The Finance Ministry has yet again been identified as the most fiscally reckless public institution in Ghana, covering the period from 2021 to 2023.
This latest assessment follows a similar ranking the Ministry held between 2015 and 2020.
The finding is part of a new report released by IMANI Africa and Oxfam Ghana, which evaluated financial irregularities among Ministries, Departments, and Agencies (MDAs) through the third edition of their Fiscal Recklessness Index.
The report places the MoF at the top of the list, followed by the Ministries of Food and Agriculture, Communication and Digitalisation, Roads and Highways, and Health.
During a media briefing on the report’s findings, Dennis Asare, Senior Research Associate at IMANI Africa, revealed that Ghana lost over GH₵ 4.9 billion in 2023 due to various financial irregularities.
Mr Asare stressed that such significant financial losses could have been redirected to social intervention programmes, including the Livelihood Empowerment Against Poverty (LEAP) initiative and the Ghana School Feeding Programme.
“The Ministry of Finance is considered the most fiscally reckless institution because nearly 90% of the identified irregularities can be traced back to it,” he stated.
He explained that as a central management agency overseeing other institutions, the MoF’s financial mismanagement reflects broader systemic issues.
Asare also clarified that the fiscal recklessness extends beyond the Ministry’s headquarters to other agencies under its oversight. A key issue identified in the report was the government's failure in tax collection, pointing to gaps in revenue mobilization efforts.

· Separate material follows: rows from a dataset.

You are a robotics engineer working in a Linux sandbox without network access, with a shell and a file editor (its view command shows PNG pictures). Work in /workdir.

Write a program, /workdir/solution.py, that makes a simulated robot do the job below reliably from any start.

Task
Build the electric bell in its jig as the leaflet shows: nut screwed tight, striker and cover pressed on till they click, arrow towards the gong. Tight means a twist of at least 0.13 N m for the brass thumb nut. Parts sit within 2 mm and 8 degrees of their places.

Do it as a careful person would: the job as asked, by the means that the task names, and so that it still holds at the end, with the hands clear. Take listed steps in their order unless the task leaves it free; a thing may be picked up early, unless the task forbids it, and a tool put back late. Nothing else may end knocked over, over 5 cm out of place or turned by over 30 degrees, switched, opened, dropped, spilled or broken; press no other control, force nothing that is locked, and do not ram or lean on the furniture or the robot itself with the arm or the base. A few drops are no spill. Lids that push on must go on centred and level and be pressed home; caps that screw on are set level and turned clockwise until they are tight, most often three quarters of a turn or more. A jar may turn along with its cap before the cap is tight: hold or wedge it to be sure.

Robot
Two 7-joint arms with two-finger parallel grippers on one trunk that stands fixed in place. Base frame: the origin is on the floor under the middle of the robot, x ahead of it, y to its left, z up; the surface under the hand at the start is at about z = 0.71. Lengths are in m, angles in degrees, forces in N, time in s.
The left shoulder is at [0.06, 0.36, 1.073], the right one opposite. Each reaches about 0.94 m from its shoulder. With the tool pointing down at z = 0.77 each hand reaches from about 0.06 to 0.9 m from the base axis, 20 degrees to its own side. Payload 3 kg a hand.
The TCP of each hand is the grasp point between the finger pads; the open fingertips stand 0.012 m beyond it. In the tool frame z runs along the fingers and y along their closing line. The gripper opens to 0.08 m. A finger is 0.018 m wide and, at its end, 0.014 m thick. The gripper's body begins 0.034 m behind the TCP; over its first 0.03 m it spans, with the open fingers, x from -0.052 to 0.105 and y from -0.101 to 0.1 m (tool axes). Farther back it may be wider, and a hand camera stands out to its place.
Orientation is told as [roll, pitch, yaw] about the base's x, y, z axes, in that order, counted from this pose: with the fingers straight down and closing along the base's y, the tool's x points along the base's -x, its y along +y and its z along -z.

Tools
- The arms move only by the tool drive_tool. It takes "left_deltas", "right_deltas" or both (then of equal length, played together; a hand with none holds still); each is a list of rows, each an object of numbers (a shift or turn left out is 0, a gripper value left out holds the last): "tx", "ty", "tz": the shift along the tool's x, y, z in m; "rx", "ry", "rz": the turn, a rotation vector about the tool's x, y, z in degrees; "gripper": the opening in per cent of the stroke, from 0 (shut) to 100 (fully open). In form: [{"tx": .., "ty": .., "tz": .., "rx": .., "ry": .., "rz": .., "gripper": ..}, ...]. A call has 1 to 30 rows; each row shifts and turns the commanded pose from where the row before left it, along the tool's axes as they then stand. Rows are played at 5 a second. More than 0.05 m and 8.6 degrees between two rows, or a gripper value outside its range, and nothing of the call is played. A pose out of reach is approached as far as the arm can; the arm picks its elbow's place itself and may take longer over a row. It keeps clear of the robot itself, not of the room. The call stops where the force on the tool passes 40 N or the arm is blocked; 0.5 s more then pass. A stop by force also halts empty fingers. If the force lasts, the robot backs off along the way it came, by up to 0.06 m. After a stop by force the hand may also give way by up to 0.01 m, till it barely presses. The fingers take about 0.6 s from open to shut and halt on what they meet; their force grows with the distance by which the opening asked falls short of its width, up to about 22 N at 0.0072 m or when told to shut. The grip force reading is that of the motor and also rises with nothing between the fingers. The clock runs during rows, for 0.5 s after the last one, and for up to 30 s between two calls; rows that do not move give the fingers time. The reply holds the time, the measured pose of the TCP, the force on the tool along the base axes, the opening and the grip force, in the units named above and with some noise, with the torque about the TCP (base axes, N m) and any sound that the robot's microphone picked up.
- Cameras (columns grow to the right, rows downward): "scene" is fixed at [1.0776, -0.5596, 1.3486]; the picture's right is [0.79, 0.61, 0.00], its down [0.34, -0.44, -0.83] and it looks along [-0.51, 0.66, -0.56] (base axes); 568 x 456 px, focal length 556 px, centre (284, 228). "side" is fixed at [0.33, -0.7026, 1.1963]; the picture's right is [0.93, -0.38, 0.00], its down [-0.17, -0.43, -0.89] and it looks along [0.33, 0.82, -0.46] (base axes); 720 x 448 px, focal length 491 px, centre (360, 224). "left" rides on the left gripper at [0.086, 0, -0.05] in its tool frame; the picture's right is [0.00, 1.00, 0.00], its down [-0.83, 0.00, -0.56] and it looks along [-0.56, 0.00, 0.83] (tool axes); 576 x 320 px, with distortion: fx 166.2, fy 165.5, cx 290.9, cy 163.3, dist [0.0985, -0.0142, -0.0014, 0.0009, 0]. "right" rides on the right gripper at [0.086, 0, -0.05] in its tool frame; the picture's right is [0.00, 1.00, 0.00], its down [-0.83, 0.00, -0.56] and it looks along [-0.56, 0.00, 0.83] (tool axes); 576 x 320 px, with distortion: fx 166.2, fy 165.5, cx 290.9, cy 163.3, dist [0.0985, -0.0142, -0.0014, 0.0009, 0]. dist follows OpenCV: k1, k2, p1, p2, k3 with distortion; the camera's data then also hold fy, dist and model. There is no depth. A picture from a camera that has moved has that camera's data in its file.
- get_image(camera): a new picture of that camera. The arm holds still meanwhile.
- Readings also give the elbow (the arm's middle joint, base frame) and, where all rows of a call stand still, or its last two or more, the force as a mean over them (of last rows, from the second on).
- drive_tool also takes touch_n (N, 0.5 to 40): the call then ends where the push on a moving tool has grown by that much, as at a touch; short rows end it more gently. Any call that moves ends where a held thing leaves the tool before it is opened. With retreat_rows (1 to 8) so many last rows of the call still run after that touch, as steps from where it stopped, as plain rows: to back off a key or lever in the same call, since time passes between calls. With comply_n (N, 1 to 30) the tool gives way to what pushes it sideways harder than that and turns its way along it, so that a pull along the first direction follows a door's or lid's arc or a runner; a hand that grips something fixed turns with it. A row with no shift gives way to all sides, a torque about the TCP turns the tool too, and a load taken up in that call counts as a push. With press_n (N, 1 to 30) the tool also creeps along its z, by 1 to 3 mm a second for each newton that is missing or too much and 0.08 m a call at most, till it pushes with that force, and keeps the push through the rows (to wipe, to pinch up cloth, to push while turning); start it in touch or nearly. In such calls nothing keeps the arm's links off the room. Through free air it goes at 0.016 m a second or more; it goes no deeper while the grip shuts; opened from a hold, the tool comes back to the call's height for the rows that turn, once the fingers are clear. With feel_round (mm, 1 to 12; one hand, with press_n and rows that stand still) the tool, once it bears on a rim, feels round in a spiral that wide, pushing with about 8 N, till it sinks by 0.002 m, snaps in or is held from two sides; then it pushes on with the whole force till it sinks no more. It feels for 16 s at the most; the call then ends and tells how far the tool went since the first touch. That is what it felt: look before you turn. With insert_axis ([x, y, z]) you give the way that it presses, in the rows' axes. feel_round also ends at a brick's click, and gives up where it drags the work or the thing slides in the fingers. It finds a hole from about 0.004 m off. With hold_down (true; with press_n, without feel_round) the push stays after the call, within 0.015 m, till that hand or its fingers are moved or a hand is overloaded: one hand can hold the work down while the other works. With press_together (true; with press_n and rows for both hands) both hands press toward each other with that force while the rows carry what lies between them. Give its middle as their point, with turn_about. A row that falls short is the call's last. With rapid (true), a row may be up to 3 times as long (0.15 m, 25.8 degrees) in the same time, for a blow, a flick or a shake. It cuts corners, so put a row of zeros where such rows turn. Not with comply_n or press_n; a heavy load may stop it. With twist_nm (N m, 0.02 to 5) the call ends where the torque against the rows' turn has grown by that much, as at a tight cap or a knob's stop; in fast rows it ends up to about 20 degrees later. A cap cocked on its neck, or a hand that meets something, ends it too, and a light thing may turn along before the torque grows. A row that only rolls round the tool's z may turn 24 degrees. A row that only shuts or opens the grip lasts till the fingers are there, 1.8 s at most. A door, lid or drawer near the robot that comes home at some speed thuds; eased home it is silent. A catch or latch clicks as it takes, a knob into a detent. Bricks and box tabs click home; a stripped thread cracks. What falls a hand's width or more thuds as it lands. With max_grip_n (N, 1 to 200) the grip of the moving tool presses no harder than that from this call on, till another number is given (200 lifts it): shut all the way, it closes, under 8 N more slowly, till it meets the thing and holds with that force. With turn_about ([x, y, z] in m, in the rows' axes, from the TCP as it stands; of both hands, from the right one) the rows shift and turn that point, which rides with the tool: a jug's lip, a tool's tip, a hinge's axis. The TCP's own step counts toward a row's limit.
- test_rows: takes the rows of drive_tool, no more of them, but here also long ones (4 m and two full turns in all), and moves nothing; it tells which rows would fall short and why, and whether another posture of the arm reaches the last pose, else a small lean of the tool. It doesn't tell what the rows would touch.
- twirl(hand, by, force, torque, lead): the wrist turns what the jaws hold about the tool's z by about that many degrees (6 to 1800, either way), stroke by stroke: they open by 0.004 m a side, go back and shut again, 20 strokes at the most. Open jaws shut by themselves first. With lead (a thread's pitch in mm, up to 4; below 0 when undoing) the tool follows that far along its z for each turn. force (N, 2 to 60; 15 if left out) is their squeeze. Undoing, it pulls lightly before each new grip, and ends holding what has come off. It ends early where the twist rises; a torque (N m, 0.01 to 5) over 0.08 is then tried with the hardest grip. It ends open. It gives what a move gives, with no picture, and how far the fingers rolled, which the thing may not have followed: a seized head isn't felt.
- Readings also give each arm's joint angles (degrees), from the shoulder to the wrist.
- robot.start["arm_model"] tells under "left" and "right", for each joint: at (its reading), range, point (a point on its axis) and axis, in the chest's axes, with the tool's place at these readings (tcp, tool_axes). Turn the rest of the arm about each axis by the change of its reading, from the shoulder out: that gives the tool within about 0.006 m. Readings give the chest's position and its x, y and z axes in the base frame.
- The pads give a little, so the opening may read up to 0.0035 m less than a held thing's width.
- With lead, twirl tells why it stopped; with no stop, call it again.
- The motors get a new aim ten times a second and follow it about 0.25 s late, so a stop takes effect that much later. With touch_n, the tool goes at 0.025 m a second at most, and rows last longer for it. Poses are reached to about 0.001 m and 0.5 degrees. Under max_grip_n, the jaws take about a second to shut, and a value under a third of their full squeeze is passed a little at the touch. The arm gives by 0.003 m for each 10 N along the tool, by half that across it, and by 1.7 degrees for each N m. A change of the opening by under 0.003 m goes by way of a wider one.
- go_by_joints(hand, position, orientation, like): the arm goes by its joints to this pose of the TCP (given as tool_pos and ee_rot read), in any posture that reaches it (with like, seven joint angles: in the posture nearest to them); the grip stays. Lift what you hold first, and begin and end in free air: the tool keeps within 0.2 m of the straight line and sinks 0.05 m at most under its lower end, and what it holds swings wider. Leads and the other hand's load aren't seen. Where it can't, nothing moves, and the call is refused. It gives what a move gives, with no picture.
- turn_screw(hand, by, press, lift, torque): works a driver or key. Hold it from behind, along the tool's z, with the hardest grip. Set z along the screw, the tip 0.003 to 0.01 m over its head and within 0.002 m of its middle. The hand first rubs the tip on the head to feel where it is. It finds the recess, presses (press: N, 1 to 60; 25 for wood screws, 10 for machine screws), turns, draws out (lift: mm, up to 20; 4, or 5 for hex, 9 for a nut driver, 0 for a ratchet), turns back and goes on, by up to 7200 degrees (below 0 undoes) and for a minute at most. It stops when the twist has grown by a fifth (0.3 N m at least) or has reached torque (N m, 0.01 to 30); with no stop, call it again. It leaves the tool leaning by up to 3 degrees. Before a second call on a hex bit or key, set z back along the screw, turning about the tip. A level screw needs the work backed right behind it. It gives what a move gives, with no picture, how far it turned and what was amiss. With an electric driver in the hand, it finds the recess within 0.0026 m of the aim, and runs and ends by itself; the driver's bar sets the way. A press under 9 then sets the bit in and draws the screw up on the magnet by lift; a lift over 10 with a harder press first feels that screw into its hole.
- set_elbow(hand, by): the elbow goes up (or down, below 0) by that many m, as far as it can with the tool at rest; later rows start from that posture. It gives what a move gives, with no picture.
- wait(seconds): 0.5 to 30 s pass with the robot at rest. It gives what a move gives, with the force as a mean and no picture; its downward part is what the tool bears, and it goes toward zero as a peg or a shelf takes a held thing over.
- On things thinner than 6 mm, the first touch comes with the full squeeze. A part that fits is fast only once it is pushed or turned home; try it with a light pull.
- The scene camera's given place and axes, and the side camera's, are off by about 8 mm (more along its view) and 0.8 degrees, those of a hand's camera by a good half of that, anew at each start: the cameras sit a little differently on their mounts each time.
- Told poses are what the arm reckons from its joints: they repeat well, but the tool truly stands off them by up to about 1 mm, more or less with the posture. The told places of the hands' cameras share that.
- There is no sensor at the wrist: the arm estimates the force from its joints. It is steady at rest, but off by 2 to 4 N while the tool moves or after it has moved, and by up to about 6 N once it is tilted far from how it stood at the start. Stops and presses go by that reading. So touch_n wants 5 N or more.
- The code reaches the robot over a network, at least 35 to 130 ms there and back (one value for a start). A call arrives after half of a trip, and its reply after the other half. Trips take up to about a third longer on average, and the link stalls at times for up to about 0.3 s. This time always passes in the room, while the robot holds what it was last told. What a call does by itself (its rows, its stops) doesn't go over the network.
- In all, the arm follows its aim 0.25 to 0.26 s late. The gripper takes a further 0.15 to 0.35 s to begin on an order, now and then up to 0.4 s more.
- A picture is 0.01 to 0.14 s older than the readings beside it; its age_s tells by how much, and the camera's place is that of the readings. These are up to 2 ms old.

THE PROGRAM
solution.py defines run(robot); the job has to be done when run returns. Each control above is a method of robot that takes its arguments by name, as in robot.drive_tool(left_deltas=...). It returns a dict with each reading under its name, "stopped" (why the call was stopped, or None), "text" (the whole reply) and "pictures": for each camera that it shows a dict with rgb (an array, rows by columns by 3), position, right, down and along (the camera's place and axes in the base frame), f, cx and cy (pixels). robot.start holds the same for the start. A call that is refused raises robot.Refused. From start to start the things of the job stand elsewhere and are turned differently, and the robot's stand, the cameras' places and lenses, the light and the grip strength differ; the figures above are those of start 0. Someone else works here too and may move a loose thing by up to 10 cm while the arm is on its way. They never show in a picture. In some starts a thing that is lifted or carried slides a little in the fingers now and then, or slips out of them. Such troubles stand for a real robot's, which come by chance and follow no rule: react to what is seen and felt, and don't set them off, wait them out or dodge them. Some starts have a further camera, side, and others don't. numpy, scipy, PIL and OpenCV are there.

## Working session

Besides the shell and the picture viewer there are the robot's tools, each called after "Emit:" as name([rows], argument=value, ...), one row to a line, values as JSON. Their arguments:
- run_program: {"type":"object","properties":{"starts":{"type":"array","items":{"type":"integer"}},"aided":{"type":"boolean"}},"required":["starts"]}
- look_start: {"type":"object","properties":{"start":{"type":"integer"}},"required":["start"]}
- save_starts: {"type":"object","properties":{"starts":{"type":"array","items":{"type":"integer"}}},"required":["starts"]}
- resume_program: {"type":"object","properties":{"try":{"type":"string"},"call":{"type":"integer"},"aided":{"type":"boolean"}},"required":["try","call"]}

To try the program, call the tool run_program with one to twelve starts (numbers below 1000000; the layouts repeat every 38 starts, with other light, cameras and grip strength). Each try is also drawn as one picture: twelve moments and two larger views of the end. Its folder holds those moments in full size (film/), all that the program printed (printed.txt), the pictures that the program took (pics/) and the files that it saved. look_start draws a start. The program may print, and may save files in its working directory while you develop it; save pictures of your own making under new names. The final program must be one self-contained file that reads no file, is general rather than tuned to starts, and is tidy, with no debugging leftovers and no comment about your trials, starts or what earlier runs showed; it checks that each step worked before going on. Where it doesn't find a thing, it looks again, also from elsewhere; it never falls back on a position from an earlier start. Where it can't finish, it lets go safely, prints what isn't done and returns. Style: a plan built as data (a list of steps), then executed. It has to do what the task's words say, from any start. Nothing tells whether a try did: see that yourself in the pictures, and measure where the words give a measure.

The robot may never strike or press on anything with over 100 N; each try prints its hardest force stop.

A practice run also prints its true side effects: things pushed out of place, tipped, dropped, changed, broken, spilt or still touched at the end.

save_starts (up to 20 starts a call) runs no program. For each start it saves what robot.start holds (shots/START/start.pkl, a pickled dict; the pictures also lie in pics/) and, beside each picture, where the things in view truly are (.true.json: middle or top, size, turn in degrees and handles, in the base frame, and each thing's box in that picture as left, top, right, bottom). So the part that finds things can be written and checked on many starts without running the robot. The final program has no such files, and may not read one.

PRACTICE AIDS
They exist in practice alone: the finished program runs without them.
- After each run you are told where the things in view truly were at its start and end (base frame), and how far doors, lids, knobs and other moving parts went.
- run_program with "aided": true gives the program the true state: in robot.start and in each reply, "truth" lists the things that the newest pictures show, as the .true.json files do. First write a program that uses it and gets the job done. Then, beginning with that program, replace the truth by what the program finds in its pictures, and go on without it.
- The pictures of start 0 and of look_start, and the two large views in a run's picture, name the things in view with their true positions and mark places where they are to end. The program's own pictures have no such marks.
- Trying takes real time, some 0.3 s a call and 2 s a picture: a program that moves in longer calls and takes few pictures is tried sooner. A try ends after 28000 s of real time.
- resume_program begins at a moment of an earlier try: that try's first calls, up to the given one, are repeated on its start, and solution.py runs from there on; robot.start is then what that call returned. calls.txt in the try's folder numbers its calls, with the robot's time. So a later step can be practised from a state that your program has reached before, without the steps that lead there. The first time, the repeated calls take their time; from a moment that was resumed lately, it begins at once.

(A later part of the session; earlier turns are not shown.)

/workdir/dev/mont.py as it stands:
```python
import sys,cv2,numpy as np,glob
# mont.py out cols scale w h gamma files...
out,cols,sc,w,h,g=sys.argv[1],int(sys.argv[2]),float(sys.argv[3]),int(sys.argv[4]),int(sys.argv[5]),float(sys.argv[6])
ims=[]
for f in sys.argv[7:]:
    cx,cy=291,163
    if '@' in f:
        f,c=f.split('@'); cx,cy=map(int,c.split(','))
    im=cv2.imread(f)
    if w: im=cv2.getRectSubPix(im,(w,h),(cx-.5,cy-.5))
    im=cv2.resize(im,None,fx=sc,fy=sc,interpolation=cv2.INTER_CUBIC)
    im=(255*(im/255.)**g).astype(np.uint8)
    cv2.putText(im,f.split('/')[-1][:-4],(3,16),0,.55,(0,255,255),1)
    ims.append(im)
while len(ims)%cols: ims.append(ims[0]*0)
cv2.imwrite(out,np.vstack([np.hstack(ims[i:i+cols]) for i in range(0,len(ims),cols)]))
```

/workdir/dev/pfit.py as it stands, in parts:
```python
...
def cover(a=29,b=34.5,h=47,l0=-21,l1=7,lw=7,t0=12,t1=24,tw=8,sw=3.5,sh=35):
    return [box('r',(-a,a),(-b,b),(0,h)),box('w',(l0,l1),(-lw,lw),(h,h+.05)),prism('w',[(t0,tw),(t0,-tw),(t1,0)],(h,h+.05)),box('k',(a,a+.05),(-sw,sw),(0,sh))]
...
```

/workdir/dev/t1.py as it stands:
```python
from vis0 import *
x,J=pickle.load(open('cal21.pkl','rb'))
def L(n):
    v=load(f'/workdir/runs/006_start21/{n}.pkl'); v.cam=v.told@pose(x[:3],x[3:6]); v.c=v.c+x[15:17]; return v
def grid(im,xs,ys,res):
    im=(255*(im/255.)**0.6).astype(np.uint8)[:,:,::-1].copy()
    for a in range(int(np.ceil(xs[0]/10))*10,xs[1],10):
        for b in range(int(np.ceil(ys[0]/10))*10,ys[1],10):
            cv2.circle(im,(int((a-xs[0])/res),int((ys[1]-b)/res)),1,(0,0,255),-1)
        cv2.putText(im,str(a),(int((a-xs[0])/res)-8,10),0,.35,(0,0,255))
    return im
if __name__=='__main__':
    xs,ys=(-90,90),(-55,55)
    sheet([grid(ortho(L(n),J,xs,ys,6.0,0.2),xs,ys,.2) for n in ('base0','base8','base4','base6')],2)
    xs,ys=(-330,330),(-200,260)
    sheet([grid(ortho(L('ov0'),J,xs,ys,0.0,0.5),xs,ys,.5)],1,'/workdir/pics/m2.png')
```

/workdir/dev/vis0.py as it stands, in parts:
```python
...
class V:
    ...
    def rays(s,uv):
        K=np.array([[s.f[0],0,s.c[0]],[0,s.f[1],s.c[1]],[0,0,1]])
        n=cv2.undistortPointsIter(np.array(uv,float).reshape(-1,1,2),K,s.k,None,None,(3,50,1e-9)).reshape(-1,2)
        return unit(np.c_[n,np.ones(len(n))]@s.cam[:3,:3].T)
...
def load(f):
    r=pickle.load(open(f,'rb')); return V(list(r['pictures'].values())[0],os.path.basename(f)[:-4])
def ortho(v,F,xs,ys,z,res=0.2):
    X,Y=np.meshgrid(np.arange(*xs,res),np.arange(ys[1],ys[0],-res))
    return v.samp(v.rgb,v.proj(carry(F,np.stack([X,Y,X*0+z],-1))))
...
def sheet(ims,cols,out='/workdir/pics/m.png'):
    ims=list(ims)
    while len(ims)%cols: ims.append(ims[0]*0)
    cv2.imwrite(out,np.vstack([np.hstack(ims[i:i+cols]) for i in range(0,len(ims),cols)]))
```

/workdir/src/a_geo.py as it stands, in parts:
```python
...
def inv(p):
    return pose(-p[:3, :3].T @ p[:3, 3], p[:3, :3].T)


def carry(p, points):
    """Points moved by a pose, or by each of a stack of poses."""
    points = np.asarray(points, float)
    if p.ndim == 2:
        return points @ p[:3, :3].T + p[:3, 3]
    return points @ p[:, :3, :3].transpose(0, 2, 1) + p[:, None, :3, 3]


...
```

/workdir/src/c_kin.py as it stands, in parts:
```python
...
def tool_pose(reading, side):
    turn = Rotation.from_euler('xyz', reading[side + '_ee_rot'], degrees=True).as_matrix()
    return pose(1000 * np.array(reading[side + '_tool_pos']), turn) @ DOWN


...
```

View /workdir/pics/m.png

The report included recommendations to address these challenges, with a particular focus on establishing a more empowered fiscal council.
“We need a stronger fiscal council, not just a committee. All political parties agree on the importance of such an institution. Now is the time to formalize it with legal backing and ensure it has the authority to perform its critical oversight functions effectively,” Mr Asare urged.